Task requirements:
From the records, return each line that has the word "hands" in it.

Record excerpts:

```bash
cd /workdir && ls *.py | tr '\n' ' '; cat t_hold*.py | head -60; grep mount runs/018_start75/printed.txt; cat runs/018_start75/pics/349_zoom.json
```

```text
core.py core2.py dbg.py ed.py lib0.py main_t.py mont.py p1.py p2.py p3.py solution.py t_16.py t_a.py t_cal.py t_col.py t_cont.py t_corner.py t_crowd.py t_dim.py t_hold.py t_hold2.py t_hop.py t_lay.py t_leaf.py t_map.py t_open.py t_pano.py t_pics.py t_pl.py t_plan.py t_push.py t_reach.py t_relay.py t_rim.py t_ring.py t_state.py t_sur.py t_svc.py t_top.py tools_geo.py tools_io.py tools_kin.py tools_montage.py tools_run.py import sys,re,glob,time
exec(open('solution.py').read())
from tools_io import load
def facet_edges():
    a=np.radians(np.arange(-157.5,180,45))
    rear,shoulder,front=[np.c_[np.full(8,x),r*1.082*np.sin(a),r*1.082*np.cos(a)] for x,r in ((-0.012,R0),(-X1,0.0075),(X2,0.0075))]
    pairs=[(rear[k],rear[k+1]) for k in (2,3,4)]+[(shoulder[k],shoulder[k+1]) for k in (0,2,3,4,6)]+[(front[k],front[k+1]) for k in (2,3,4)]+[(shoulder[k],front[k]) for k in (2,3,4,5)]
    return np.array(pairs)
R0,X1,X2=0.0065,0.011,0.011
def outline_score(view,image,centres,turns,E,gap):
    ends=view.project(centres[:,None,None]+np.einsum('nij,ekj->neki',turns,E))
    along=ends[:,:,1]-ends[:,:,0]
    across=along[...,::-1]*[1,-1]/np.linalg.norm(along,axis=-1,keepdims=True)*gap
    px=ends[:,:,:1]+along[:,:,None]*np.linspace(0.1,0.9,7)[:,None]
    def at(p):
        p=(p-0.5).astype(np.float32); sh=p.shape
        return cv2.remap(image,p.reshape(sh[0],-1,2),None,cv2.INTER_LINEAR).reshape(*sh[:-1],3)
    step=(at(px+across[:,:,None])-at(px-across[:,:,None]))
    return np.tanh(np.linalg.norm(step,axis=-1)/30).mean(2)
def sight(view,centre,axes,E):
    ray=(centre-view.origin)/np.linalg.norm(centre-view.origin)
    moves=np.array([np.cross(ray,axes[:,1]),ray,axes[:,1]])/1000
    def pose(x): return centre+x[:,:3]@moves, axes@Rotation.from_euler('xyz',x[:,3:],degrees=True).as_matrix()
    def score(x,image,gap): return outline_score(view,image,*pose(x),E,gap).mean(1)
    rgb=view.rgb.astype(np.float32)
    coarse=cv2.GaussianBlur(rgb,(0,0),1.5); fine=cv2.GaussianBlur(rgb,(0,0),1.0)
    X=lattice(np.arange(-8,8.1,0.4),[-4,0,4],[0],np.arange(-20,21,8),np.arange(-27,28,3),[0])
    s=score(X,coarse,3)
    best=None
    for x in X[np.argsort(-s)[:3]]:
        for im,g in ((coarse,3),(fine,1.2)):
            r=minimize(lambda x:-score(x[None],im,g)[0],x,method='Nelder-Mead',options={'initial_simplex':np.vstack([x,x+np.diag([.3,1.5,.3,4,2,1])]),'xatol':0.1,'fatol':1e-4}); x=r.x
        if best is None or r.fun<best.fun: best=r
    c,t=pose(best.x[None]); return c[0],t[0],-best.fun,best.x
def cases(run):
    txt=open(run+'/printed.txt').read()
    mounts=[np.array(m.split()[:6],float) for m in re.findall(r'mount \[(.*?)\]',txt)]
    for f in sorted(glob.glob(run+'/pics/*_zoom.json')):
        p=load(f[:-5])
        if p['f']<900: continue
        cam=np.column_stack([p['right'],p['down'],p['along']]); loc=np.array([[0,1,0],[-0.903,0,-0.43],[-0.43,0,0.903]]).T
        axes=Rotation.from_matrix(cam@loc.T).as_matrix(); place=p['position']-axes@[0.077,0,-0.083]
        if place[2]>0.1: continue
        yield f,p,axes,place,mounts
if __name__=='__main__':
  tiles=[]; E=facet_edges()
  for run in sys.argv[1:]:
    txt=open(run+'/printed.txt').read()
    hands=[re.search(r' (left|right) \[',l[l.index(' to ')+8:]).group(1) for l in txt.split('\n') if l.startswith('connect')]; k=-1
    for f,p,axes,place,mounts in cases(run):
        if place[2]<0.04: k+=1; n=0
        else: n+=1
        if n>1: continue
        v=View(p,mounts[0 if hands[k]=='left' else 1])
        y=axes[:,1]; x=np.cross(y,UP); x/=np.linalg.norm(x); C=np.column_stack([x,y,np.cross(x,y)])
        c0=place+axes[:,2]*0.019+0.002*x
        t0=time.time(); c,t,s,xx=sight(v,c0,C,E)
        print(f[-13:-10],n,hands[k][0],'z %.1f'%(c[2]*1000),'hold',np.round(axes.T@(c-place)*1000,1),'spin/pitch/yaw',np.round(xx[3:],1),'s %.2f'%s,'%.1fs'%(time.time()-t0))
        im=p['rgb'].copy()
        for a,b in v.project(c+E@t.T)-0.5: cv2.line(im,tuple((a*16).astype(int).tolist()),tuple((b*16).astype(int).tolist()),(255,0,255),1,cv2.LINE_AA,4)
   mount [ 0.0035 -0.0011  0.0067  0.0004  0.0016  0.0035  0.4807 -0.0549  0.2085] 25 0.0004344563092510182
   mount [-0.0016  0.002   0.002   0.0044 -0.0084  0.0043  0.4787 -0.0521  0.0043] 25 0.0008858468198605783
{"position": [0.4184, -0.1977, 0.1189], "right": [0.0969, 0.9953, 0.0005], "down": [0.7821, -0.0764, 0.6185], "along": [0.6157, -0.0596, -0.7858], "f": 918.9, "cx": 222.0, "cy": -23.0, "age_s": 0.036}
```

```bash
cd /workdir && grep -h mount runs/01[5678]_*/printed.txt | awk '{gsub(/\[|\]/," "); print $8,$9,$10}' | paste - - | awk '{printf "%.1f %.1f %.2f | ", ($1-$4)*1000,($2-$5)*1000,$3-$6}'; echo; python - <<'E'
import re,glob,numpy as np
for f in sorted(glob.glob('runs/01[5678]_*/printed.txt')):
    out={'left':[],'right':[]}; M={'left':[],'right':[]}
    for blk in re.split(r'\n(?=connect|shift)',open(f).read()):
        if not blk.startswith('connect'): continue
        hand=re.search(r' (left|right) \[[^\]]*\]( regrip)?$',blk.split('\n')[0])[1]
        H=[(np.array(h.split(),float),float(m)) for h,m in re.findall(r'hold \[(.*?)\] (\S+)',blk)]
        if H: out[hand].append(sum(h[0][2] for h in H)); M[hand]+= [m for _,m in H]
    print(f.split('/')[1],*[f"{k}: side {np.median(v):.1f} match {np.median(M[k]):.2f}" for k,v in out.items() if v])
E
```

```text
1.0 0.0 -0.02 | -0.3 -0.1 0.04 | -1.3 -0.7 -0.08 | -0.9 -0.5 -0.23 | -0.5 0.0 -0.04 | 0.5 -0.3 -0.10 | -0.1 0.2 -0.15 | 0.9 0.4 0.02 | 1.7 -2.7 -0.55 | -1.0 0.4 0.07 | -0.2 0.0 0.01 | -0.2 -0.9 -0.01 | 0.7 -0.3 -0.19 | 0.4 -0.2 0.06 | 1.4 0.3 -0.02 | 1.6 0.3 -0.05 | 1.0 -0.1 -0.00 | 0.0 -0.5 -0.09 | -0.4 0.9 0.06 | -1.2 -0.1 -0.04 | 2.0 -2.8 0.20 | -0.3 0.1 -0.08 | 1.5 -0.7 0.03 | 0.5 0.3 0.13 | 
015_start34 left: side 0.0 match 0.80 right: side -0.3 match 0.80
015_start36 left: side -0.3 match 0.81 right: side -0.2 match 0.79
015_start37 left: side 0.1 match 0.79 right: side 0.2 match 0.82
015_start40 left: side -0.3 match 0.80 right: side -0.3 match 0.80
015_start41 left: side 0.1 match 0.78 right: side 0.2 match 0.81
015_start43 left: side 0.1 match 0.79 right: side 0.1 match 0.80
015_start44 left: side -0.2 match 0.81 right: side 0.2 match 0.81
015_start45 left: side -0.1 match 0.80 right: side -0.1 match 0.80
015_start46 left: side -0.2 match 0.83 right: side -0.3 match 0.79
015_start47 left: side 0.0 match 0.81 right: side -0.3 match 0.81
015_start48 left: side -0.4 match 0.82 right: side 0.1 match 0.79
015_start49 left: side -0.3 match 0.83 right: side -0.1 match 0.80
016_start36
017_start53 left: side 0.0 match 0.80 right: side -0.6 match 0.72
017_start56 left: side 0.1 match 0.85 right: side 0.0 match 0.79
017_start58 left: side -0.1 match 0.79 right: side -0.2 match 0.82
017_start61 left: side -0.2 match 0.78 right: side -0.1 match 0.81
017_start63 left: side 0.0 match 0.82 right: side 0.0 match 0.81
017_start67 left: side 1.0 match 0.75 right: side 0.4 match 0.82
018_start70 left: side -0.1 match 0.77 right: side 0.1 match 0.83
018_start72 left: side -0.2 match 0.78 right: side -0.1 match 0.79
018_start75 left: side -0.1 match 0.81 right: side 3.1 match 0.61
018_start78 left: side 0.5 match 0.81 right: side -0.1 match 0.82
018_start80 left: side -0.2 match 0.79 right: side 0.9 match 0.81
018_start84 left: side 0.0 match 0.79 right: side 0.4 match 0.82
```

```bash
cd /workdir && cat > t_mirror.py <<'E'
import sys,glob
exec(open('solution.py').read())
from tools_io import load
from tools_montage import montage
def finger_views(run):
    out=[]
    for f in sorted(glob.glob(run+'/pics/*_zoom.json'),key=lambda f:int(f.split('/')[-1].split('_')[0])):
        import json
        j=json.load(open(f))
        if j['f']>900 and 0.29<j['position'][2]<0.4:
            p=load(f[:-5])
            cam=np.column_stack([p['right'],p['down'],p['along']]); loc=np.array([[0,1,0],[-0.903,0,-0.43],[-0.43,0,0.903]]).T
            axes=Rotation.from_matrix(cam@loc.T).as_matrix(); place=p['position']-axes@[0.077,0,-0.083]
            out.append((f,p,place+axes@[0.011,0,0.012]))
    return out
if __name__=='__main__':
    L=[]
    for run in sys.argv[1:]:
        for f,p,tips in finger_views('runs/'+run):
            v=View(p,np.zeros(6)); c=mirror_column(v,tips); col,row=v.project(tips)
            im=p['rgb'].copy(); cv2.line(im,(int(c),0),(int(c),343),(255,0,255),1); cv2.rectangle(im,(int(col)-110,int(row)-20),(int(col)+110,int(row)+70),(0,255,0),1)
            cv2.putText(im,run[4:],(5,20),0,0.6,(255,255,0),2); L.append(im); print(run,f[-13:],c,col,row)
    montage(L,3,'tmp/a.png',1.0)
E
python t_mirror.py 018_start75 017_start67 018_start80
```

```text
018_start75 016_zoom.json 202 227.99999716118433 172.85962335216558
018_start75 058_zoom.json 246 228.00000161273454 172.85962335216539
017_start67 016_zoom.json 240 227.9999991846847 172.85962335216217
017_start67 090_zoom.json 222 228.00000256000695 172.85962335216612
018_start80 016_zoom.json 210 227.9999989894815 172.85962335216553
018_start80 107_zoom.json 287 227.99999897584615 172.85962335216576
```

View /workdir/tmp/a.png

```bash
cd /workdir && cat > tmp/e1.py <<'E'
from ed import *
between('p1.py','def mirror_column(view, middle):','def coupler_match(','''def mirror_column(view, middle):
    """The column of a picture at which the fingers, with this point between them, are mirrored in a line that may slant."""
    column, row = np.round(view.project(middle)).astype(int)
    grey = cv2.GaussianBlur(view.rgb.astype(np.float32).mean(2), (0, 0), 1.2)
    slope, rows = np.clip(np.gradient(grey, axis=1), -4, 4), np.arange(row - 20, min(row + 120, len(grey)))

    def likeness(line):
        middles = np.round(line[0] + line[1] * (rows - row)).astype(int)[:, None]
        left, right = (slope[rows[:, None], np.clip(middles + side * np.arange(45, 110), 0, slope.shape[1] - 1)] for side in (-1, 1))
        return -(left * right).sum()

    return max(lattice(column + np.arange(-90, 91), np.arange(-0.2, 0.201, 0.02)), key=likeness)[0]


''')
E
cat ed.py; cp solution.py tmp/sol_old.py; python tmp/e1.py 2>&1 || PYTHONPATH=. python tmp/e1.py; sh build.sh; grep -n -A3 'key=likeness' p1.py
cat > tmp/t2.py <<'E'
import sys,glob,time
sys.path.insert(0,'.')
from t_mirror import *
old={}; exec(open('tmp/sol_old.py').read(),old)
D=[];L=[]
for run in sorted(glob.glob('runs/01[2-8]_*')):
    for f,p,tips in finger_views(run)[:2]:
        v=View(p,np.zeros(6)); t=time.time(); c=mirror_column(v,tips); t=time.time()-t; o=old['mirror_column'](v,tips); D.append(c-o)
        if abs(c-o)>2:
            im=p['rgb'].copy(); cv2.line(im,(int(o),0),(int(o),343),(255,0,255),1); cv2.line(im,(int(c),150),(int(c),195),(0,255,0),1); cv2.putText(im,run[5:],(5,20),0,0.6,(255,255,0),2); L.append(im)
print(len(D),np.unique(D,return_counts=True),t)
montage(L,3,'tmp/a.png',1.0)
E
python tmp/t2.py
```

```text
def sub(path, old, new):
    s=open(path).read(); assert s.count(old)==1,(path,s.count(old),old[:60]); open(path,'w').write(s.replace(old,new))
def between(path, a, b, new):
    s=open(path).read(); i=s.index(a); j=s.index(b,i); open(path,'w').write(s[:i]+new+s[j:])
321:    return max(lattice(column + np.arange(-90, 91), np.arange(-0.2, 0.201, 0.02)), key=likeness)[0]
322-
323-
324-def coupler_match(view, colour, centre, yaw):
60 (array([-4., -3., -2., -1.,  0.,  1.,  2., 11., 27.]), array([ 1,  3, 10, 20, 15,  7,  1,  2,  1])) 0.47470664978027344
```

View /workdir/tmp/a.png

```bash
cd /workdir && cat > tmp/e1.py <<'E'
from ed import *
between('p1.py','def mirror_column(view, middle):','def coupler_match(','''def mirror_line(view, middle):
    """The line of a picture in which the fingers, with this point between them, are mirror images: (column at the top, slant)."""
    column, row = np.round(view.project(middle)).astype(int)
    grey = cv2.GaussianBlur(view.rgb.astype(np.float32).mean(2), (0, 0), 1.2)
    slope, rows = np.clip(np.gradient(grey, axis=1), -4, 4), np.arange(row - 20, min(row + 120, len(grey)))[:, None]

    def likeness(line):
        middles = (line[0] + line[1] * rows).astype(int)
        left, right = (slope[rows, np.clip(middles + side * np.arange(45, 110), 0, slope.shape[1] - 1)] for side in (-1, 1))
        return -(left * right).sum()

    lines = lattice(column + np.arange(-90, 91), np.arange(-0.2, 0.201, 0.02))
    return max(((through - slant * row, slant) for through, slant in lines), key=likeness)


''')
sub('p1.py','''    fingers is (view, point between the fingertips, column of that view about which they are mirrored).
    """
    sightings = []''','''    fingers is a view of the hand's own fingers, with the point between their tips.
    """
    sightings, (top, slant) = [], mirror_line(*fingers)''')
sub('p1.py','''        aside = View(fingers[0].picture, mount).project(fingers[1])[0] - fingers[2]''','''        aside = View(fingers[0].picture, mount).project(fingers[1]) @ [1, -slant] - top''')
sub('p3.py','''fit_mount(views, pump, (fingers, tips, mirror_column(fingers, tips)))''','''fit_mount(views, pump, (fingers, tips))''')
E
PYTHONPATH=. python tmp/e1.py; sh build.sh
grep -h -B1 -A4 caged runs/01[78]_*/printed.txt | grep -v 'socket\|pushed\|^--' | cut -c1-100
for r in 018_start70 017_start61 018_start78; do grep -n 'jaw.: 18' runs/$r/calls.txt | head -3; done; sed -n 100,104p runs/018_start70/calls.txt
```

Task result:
    hands=[re.search(r' (left|right) \[',l[l.index(' to ')+8:]).group(1) for l in txt.split('\n') if l.startswith('connect')]; k=-1
        v=View(p,mounts[0 if hands[k]=='left' else 1])
        print(f[-13:-10],n,hands[k][0],'z %.1f'%(c[2]*1000),'hold',np.round(axes.T@(c-place)*1000,1),'spin/pitch/yaw',np.round(xx[3:],1),'s %.2f'%s,'%.1fs'%(time.time()-t0))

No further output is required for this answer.